Financing innovation in China
Author: Xun Wang, PKU
China’s economic development and financial opening are now at a crucial turning point.
External downside risks now dominate due to the COVID-19 pandemic and trade tensions, and domestic markets urgently need upgrading to lift technological innovation. The recently drafted 14th Five Year Plan emphasises an innovation-oriented development strategy. Although many measures have been adopted, how to effectively finance innovation remains one of China’s primary challenges.
Research and development (R&D) expenditure is a common measure of investment in innovation. Innovation investment is usually long term and tends to run down firms’ internal funds. The availability of external finance is critical for firms trying to innovate.
According to the World Bank, China’s expenditure on R&D as a percentage of GDP experienced steady growth between 1996–2017, rising from 0.56 per cent to 2.12 per cent. Compared to leading industrial countries in 2017, China’s R&D ratio was 0.7 percentage points less than that of the United States and 1.1 percentage points less than that of Japan. More resources have been allocated to capital expenditure over the past few decades.
The key question in coming decades is how China’s financial system can better support innovation investment. Evidence shows that better access to equity market financing leads to substantially higher long-run R&D investment and better innovation performance. Credit market development has a positive impact on fixed investment but zero or negative impact on R&D.

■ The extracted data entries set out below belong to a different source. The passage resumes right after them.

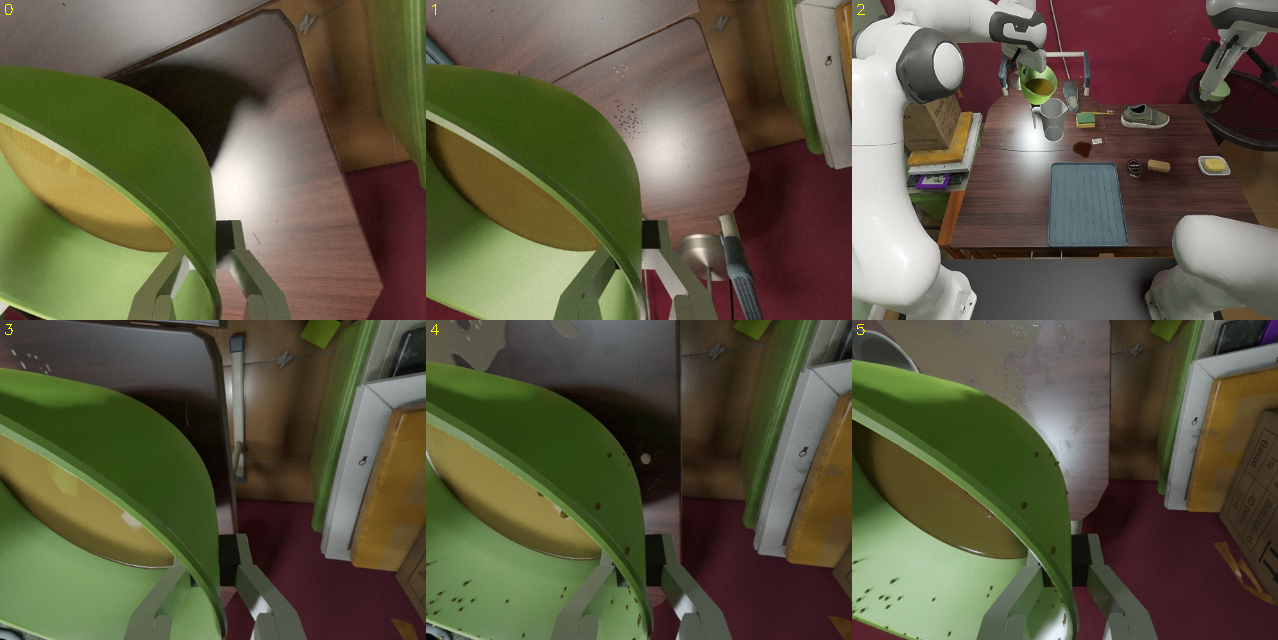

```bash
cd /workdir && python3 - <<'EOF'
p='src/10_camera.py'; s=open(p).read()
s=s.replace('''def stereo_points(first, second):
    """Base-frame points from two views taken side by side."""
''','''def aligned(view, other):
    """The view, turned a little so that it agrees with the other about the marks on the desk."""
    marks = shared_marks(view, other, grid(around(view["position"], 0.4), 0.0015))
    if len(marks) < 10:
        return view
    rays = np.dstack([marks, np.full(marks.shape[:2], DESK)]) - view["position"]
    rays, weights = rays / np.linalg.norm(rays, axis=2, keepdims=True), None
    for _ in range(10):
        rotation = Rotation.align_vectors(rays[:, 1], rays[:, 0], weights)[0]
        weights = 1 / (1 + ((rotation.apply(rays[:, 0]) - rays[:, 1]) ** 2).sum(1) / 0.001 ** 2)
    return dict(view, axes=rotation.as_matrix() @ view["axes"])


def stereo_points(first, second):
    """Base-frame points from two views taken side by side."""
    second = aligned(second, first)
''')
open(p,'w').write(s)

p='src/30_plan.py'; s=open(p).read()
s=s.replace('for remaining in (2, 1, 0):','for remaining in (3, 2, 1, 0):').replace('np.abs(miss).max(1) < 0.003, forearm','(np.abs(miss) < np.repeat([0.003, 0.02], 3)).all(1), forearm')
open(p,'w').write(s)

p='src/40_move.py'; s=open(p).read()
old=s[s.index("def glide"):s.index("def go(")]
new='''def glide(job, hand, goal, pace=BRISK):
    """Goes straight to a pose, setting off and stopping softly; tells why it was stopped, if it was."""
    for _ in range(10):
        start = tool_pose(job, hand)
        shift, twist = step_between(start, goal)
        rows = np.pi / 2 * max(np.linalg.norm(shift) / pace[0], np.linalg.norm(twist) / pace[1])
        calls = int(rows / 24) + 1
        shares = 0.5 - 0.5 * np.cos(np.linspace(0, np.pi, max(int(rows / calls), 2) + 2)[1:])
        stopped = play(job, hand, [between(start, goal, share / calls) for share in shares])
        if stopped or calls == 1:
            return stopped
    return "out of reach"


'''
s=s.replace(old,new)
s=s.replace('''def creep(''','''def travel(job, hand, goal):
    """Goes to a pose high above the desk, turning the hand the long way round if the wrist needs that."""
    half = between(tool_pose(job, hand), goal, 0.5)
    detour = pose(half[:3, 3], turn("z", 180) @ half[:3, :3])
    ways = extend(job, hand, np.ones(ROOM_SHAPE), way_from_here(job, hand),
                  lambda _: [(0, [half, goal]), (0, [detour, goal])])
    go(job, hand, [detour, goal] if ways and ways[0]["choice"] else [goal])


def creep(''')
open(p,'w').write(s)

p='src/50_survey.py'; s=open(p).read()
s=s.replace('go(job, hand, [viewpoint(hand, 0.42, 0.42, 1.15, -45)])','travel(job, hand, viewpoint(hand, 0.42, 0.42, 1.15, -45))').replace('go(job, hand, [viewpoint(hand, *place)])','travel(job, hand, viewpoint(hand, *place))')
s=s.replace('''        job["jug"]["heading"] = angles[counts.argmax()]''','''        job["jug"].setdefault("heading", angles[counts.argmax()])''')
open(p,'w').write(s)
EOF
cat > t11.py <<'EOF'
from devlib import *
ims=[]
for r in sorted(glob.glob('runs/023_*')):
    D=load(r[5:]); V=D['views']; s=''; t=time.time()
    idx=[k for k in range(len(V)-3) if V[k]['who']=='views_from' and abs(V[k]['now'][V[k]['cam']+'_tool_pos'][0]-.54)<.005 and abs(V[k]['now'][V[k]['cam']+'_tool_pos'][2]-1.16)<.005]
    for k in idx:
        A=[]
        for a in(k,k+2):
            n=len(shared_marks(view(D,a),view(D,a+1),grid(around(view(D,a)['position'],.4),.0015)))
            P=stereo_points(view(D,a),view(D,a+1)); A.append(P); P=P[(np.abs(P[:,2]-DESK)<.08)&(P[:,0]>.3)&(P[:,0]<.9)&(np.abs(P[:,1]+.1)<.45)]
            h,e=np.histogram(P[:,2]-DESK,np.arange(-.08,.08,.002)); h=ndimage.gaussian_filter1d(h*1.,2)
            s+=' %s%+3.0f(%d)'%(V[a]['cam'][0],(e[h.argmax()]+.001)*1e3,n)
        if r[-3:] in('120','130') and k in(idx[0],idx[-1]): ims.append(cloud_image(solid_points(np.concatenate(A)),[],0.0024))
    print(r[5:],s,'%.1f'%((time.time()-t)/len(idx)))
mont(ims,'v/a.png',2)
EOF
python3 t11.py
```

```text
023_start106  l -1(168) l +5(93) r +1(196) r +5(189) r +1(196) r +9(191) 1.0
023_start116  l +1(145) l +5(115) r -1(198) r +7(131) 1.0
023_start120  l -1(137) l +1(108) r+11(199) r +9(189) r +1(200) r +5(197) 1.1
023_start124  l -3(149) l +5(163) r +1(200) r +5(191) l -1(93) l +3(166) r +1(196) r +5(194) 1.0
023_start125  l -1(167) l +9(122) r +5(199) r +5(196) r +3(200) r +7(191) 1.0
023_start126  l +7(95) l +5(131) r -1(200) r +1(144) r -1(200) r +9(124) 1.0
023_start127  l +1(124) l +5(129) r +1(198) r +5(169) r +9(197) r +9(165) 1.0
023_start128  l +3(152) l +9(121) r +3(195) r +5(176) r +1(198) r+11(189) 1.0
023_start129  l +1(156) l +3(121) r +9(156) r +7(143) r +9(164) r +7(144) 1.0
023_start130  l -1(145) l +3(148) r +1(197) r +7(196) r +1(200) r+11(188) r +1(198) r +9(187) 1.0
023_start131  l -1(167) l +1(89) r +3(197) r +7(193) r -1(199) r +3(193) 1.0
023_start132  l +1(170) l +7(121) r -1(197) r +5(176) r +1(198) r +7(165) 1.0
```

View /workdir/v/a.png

Recent evidence suggests that credit market development has a positive effect on incremental innovation, which are proxied by the count and citation of utility model patents. But it has a negative effect on substantive innovation, proxied by the count and citation of patents of inventions. Equity market development leads to higher substantive innovations but is unimportant for incremental innovations.
China’s financial market is still dominated by the banking sector, especially state-owned banks. The market for direct financing is less developed. The share of bank financing — including bank credit, trust loans, entrusted loans and banker’s acceptances — in the country’s total social financing declined from 87.2 per cent in 2002 to 70 per cent in 2019.
The proportion of direct finance, including corporate bonds and equity financing, in the country’s total social financing increased from 5 per cent in 2002 to 12.3 per cent in 2019. But the role of the stock market has not risen in line with China’s rapid economic growth, probably due to stringent financial regulations. According to PBOC’s statistics, the share of financing through the stock market dropped from 4.6 per cent in 2002 to 2.9 per cent in 2019.
Capital account liberalisation might play an important role in innovation, by facilitating external finance, promoting competition and enhancing corporate governance. Since 2019, China has adopted several measures to ease restrictions on ownership and licenses to foreign financial institutions. This financial opening-up has led to a significant increase in the number of wholly or majority foreign-owned financial institutions operating in China. But these foreign financial institutions still face operational problems such as uncertainty about capital outflow, inflexibility of the renminbi exchange rate and the segmentation of bond markets.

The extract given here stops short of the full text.